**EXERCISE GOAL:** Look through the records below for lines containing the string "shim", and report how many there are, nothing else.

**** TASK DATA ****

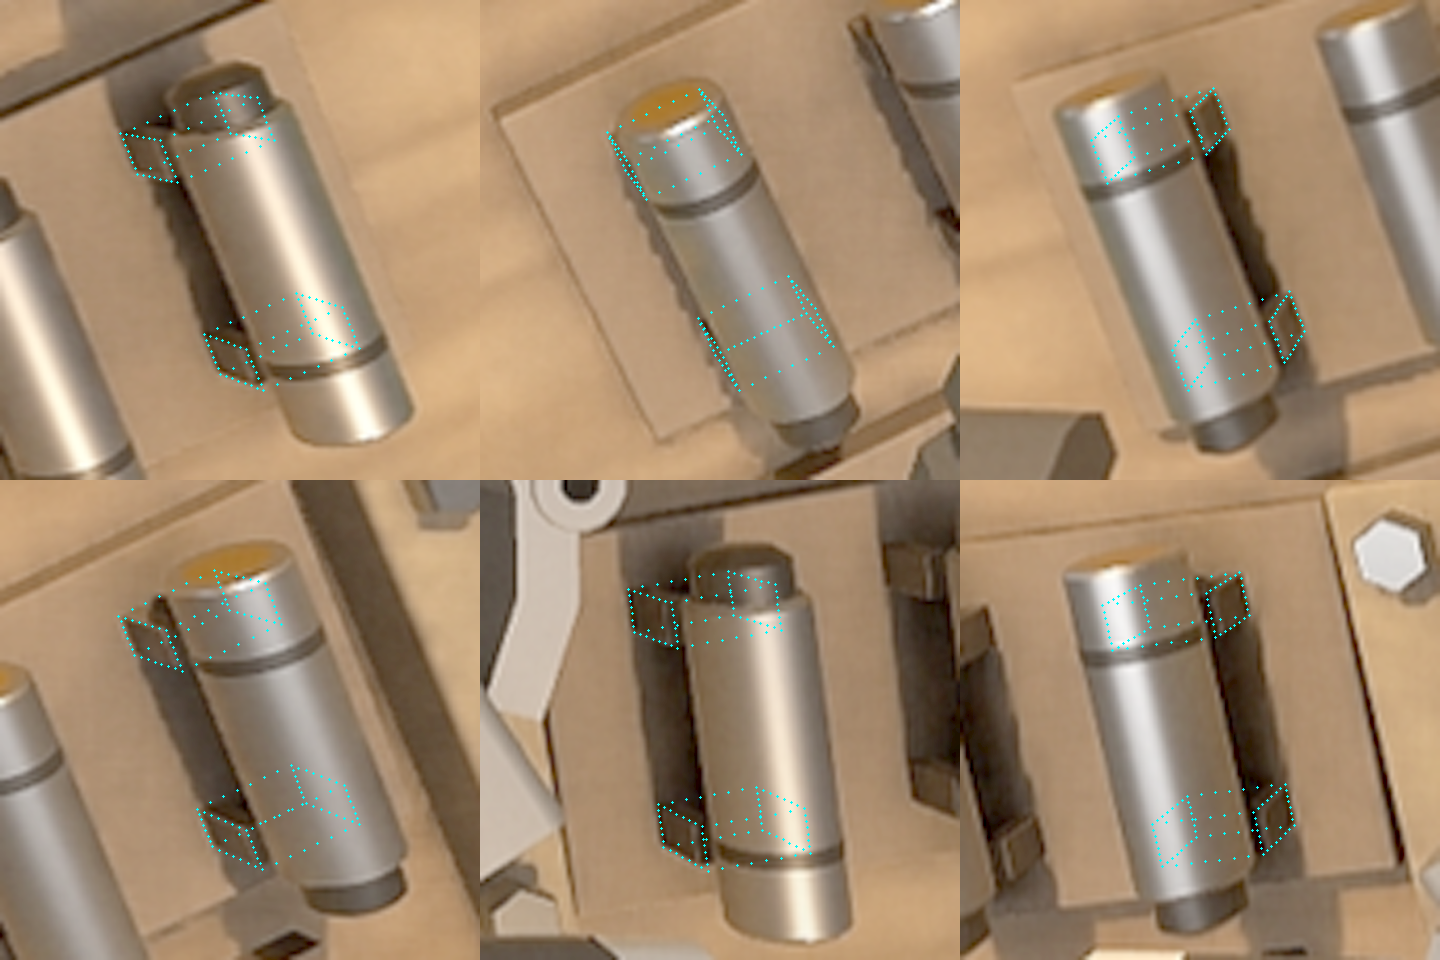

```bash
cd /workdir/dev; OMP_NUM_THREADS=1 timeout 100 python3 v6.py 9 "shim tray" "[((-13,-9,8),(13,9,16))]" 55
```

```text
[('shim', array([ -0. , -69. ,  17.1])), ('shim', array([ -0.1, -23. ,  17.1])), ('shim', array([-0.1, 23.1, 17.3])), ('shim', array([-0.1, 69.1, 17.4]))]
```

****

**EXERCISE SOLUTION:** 2